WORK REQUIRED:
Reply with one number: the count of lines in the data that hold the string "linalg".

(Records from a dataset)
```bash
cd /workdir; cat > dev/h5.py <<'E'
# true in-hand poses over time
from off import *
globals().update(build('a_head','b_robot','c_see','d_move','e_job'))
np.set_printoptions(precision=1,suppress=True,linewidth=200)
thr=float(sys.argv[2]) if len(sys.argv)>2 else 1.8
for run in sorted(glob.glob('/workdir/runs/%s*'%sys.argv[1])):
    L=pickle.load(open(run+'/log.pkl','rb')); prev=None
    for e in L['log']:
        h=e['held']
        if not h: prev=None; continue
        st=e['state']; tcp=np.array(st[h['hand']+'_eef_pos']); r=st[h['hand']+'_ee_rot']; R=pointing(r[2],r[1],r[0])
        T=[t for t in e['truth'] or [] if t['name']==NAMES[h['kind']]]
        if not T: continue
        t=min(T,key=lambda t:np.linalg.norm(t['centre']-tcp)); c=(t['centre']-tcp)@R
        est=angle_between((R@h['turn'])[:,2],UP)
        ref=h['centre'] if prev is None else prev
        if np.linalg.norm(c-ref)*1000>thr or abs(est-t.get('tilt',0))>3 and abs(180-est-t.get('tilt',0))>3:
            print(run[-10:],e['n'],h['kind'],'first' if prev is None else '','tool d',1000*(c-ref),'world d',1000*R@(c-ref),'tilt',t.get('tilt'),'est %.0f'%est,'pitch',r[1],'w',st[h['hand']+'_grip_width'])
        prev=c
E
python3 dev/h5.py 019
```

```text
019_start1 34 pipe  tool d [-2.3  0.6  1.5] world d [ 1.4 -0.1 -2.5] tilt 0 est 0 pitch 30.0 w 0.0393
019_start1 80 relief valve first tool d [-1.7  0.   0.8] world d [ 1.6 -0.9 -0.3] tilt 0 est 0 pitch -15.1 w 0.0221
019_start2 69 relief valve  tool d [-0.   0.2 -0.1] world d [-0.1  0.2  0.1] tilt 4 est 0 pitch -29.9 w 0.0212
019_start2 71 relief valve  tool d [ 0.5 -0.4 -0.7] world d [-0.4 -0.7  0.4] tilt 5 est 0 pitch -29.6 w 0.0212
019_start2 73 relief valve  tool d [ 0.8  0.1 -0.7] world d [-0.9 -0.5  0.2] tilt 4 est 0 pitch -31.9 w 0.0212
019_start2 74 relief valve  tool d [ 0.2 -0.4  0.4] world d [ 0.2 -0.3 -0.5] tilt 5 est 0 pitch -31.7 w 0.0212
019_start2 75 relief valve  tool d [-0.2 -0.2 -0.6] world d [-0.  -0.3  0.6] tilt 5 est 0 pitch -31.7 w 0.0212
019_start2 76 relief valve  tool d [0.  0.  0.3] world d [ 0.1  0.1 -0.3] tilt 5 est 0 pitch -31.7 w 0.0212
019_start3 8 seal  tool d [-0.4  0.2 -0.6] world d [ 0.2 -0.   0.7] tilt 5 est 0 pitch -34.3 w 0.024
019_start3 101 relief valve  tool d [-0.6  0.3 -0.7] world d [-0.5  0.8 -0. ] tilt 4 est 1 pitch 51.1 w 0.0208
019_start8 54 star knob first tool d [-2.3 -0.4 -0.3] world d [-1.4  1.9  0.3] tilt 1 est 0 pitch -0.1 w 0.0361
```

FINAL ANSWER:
2